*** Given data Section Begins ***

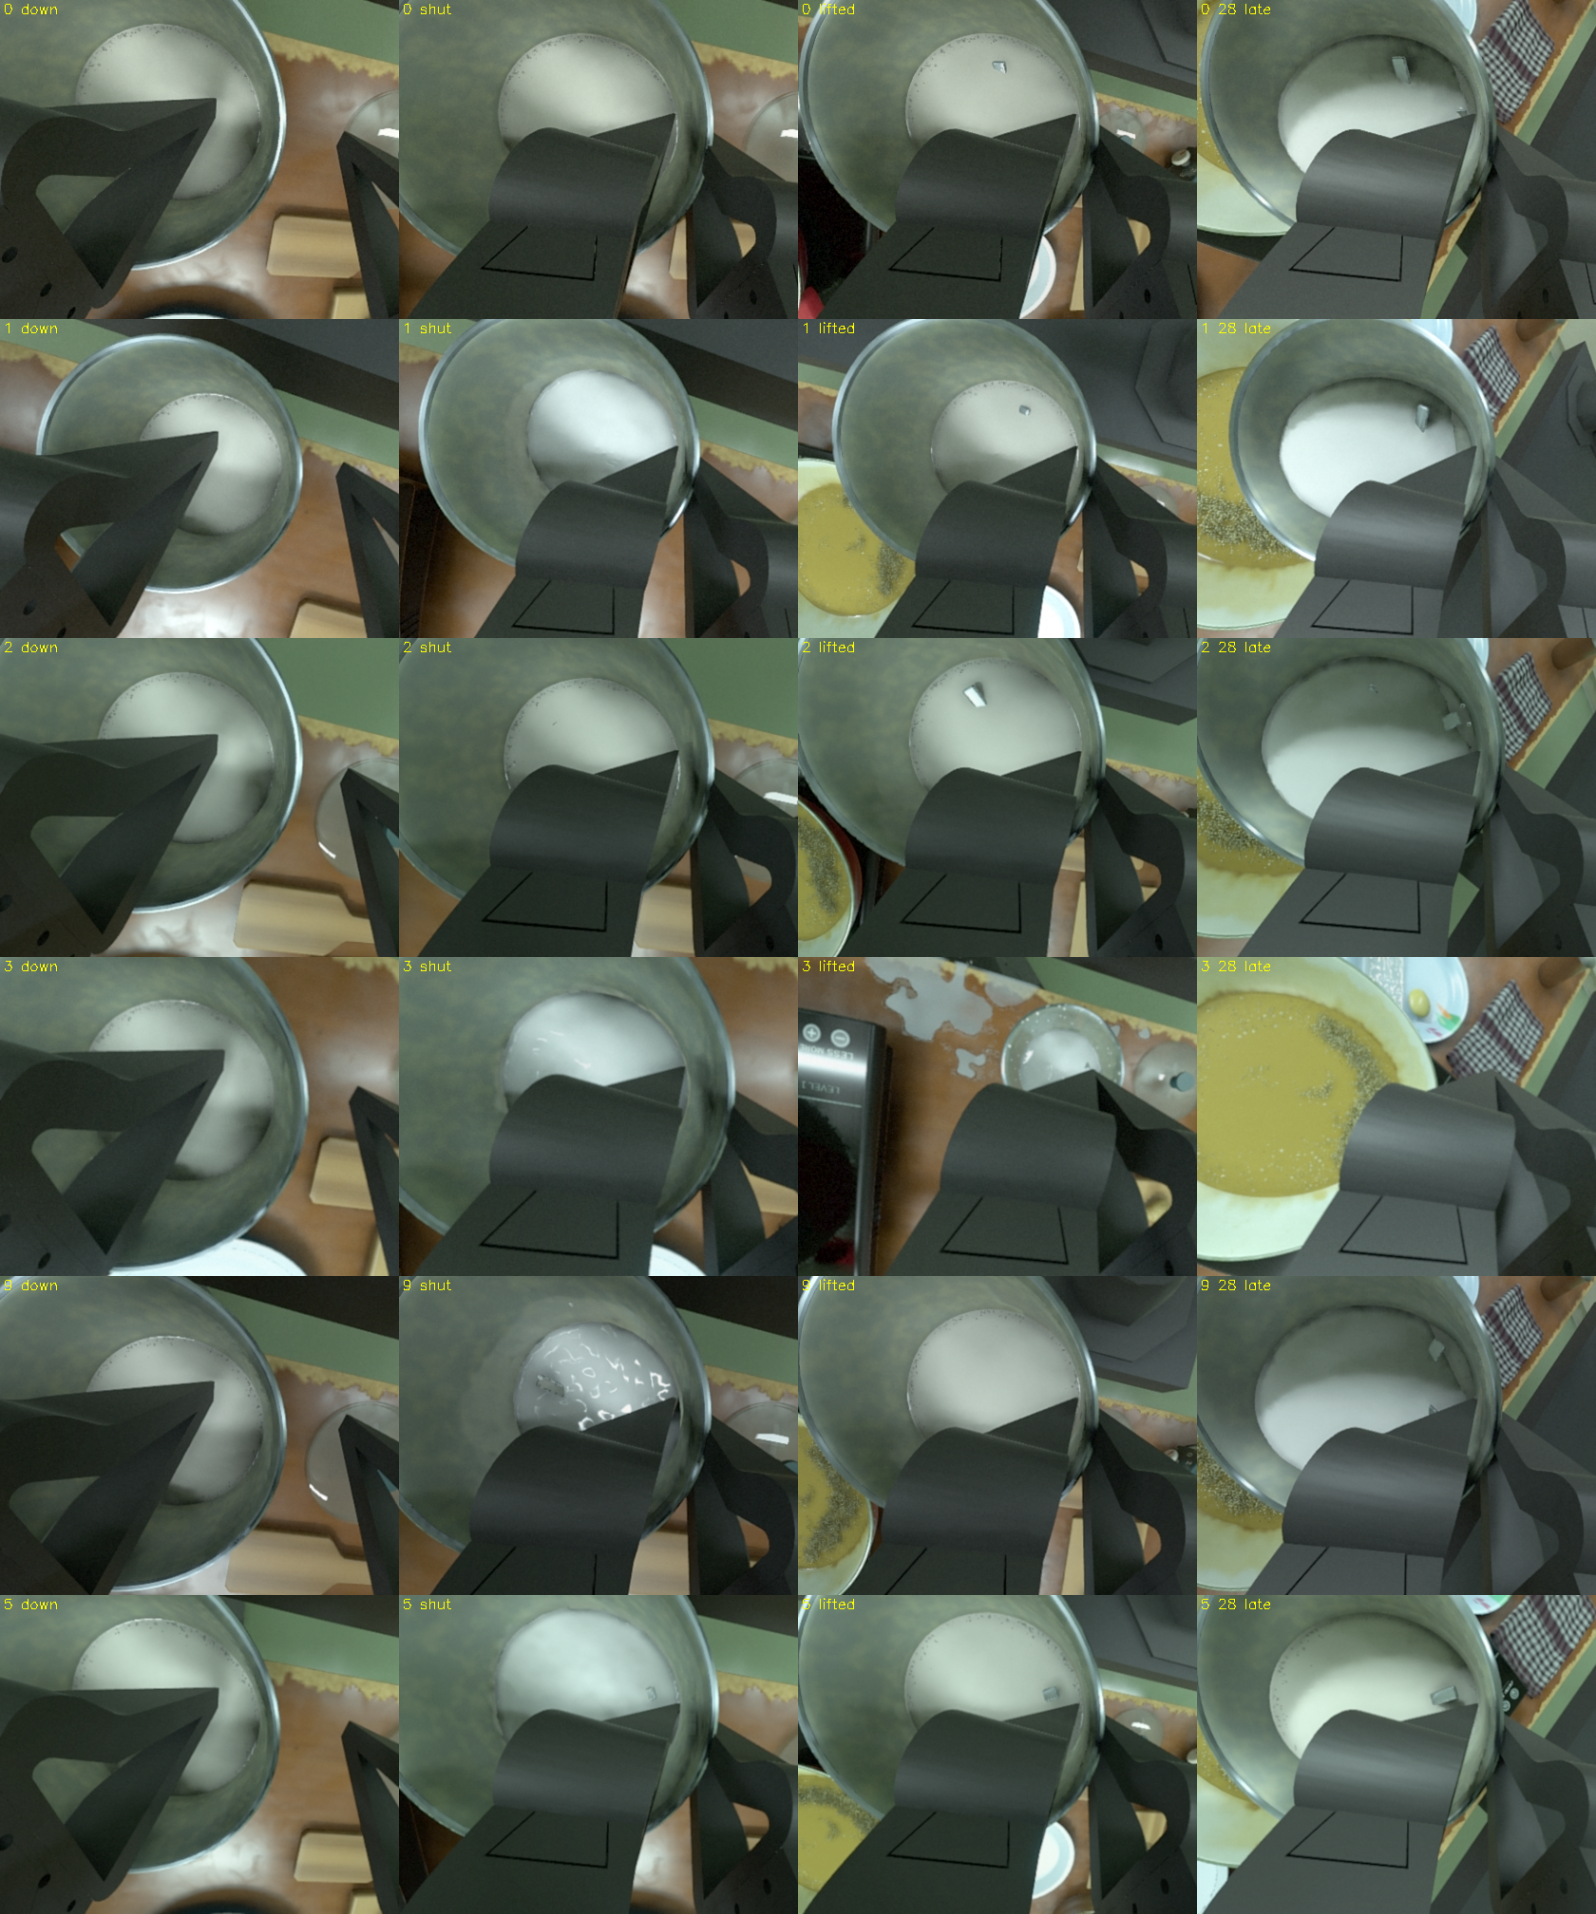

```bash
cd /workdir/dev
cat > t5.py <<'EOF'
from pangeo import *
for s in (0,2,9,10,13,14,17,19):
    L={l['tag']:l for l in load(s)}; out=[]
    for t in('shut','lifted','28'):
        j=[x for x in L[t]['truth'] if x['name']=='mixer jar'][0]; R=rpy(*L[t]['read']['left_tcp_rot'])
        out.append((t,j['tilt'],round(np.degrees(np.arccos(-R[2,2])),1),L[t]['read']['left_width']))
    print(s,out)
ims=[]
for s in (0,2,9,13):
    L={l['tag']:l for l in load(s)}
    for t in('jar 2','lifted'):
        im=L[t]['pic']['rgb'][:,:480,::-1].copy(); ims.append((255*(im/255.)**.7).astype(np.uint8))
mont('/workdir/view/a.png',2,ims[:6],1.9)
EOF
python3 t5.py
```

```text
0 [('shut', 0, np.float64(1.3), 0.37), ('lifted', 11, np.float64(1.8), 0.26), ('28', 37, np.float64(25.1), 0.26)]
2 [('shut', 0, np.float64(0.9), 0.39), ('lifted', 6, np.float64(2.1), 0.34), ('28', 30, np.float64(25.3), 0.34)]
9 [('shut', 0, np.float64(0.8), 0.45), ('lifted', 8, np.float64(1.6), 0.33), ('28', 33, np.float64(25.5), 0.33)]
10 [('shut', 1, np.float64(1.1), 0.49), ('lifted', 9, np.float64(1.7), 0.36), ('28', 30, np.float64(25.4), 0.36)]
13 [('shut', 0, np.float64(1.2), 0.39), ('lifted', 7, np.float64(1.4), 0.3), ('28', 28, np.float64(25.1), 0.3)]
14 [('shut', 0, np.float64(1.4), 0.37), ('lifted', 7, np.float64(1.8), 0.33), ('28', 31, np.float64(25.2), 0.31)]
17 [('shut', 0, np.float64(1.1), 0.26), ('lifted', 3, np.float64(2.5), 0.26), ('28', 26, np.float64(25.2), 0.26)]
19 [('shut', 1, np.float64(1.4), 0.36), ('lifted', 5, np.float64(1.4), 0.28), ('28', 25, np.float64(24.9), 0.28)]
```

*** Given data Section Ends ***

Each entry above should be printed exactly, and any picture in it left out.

```bash
cd /workdir/dev
cat > t5.py <<'EOF'
from pangeo import *
for s in (0,2,9,10,13,14,17,19):
    L={l['tag']:l for l in load(s)}; out=[]
    for t in('shut','lifted','28'):
        j=[x for x in L[t]['truth'] if x['name']=='mixer jar'][0]; R=rpy(*L[t]['read']['left_tcp_rot'])
        out.append((t,j['tilt'],round(np.degrees(np.arccos(-R[2,2])),1),L[t]['read']['left_width']))
    print(s,out)
ims=[]
for s in (0,2,9,13):
    L={l['tag']:l for l in load(s)}
    for t in('jar 2','lifted'):
        im=L[t]['pic']['rgb'][:,:480,::-1].copy(); ims.append((255*(im/255.)**.7).astype(np.uint8))
mont('/workdir/view/a.png',2,ims[:6],1.9)
EOF
python3 t5.py
```

```text
0 [('shut', 0, np.float64(1.3), 0.37), ('lifted', 11, np.float64(1.8), 0.26), ('28', 37, np.float64(25.1), 0.26)]
2 [('shut', 0, np.float64(0.9), 0.39), ('lifted', 6, np.float64(2.1), 0.34), ('28', 30, np.float64(25.3), 0.34)]
9 [('shut', 0, np.float64(0.8), 0.45), ('lifted', 8, np.float64(1.6), 0.33), ('28', 33, np.float64(25.5), 0.33)]
10 [('shut', 1, np.float64(1.1), 0.49), ('lifted', 9, np.float64(1.7), 0.36), ('28', 30, np.float64(25.4), 0.36)]
13 [('shut', 0, np.float64(1.2), 0.39), ('lifted', 7, np.float64(1.4), 0.3), ('28', 28, np.float64(25.1), 0.3)]
14 [('shut', 0, np.float64(1.4), 0.37), ('lifted', 7, np.float64(1.8), 0.33), ('28', 31, np.float64(25.2), 0.31)]
17 [('shut', 0, np.float64(1.1), 0.26), ('lifted', 3, np.float64(2.5), 0.26), ('28', 26, np.float64(25.2), 0.26)]
19 [('shut', 1, np.float64(1.4), 0.36), ('lifted', 5, np.float64(1.4), 0.28), ('28', 25, np.float64(24.9), 0.28)]
```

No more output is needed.